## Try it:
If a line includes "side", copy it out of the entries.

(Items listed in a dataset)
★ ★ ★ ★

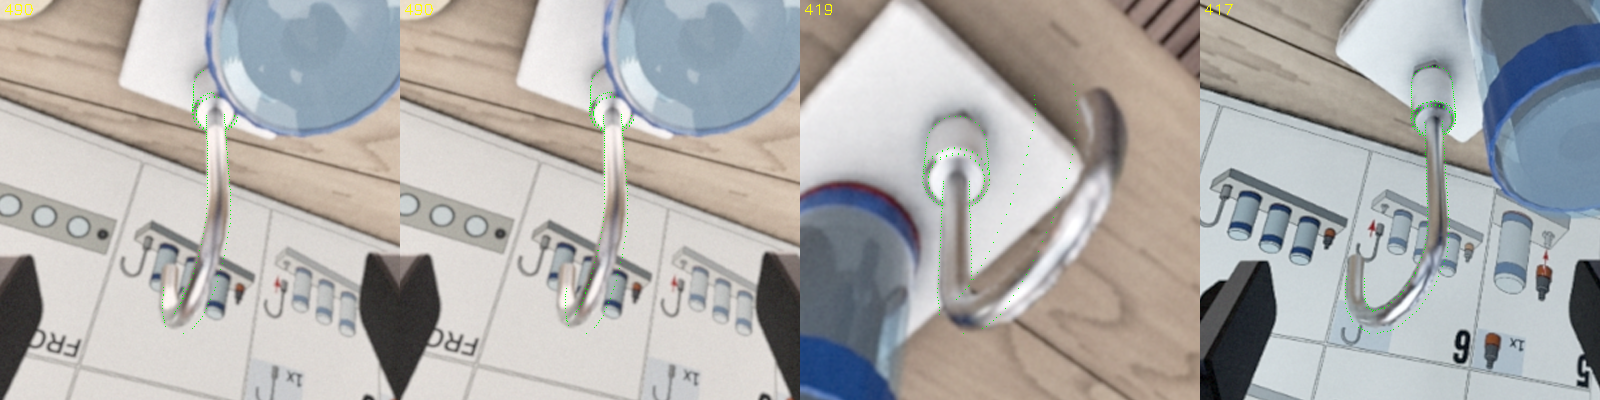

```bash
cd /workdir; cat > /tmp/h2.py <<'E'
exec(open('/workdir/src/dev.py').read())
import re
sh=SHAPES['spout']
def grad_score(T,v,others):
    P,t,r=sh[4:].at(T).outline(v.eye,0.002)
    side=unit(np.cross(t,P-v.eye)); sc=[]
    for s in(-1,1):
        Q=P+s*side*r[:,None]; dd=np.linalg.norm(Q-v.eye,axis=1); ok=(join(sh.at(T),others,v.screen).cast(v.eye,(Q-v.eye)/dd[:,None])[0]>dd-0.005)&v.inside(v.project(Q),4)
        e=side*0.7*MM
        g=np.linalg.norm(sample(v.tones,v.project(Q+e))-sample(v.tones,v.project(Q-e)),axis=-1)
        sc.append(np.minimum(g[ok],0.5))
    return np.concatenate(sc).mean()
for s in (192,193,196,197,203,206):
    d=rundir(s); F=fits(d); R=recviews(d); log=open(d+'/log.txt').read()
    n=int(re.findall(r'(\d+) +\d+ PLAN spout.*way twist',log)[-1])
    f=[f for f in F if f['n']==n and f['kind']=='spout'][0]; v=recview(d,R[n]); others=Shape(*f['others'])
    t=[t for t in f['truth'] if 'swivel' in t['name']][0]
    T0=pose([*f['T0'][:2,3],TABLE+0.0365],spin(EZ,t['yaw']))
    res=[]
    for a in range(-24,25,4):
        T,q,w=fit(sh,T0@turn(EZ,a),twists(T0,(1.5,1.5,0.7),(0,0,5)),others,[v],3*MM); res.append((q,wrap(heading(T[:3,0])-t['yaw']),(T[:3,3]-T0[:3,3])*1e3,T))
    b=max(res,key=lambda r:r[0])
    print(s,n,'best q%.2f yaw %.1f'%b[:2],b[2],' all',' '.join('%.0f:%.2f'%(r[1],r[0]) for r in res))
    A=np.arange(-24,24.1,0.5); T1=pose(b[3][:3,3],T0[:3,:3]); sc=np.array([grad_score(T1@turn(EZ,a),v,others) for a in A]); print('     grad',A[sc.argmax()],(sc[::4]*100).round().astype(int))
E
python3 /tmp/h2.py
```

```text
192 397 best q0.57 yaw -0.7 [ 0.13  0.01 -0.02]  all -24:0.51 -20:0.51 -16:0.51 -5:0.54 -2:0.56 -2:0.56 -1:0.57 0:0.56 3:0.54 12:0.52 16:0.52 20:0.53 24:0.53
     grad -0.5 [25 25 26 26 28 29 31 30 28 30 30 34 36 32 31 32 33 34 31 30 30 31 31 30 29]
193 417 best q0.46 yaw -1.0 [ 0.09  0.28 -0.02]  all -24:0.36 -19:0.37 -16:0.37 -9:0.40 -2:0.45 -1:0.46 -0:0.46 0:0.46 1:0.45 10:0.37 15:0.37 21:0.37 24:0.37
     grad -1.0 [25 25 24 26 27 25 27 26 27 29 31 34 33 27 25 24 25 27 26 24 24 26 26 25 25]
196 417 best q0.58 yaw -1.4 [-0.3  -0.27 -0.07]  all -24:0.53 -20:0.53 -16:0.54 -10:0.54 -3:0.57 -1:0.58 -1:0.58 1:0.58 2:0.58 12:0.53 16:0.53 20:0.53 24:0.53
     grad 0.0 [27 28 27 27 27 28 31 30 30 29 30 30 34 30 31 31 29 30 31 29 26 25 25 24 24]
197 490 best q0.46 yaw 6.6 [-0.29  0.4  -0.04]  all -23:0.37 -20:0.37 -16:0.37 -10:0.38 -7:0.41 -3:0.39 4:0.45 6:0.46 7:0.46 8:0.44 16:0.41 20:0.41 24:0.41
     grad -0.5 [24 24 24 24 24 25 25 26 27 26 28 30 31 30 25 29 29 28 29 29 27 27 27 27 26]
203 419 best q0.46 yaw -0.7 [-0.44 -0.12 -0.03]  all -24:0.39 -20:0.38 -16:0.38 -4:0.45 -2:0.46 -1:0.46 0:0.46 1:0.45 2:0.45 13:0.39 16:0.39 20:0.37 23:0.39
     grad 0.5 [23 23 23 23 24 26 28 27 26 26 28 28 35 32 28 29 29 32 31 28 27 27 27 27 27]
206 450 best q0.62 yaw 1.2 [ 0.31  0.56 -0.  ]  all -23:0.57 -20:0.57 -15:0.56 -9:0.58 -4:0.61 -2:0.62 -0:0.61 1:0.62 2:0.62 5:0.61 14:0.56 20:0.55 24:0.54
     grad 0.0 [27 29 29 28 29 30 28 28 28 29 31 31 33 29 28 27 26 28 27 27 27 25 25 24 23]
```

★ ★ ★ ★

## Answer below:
    side=unit(np.cross(t,P-v.eye)); sc=[]
        Q=P+s*side*r[:,None]; dd=np.linalg.norm(Q-v.eye,axis=1); ok=(join(sh.at(T),others,v.screen).cast(v.eye,(Q-v.eye)/dd[:,None])[0]>dd-0.005)&v.inside(v.project(Q),4)
        e=side*0.7*MM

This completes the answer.